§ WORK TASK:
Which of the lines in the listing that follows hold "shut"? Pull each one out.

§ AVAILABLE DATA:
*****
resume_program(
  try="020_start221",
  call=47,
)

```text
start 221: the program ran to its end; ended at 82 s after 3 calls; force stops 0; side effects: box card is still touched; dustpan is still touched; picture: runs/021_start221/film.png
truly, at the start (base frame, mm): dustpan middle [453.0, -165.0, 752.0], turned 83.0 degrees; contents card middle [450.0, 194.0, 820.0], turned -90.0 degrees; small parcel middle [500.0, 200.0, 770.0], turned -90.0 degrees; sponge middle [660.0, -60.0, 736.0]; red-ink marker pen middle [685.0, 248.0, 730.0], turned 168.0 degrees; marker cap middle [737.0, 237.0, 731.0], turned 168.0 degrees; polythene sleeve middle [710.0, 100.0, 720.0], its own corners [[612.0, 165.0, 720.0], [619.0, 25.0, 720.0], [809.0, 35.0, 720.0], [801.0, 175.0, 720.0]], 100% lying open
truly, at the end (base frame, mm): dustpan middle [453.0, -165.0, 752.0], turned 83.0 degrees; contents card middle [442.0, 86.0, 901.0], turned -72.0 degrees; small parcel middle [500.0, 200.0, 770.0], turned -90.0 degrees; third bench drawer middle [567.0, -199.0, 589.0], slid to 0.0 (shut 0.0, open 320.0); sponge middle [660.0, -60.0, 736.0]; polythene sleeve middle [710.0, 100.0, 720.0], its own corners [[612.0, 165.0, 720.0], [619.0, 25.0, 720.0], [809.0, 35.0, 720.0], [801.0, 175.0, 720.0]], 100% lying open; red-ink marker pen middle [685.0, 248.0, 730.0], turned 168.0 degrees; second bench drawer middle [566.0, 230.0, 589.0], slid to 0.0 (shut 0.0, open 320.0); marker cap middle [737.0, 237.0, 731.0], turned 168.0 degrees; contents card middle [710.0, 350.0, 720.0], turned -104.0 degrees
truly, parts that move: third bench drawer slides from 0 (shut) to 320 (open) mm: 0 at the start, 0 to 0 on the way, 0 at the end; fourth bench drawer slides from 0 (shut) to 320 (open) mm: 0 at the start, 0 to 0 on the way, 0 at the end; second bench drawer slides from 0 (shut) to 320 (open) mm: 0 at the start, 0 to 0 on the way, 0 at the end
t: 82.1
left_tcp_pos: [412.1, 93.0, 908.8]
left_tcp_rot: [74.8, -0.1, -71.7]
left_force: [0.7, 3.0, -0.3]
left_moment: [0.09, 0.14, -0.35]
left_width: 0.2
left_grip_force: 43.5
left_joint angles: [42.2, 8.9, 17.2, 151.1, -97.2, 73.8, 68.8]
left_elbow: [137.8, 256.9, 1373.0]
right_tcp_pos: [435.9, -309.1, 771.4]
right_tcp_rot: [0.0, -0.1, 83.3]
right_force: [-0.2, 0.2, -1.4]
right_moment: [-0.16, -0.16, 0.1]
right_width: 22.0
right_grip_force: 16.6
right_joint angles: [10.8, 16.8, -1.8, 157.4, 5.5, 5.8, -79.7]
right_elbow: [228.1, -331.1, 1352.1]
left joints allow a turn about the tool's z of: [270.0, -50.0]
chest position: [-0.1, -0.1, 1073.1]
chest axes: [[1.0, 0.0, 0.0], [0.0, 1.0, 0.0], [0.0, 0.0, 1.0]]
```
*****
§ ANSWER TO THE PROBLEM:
truly, at the end (base frame, mm): dustpan middle [453.0, -165.0, 752.0], turned 83.0 degrees; contents card middle [442.0, 86.0, 901.0], turned -72.0 degrees; small parcel middle [500.0, 200.0, 770.0], turned -90.0 degrees; third bench drawer middle [567.0, -199.0, 589.0], slid to 0.0 (shut 0.0, open 320.0); sponge middle [660.0, -60.0, 736.0]; polythene sleeve middle [710.0, 100.0, 720.0], its own corners [[612.0, 165.0, 720.0], [619.0, 25.0, 720.0], [809.0, 35.0, 720.0], [801.0, 175.0, 720.0]], 100% lying open; red-ink marker pen middle [685.0, 248.0, 730.0], turned 168.0 degrees; second bench drawer middle [566.0, 230.0, 589.0], slid to 0.0 (shut 0.0, open 320.0); marker cap middle [737.0, 237.0, 731.0], turned 168.0 degrees; contents card middle [710.0, 350.0, 720.0], turned -104.0 degrees
truly, parts that move: third bench drawer slides from 0 (shut) to 320 (open) mm: 0 at the start, 0 to 0 on the way, 0 at the end; fourth bench drawer slides from 0 (shut) to 320 (open) mm: 0 at the start, 0 to 0 on the way, 0 at the end; second bench drawer slides from 0 (shut) to 320 (open) mm: 0 at the start, 0 to 0 on the way, 0 at the end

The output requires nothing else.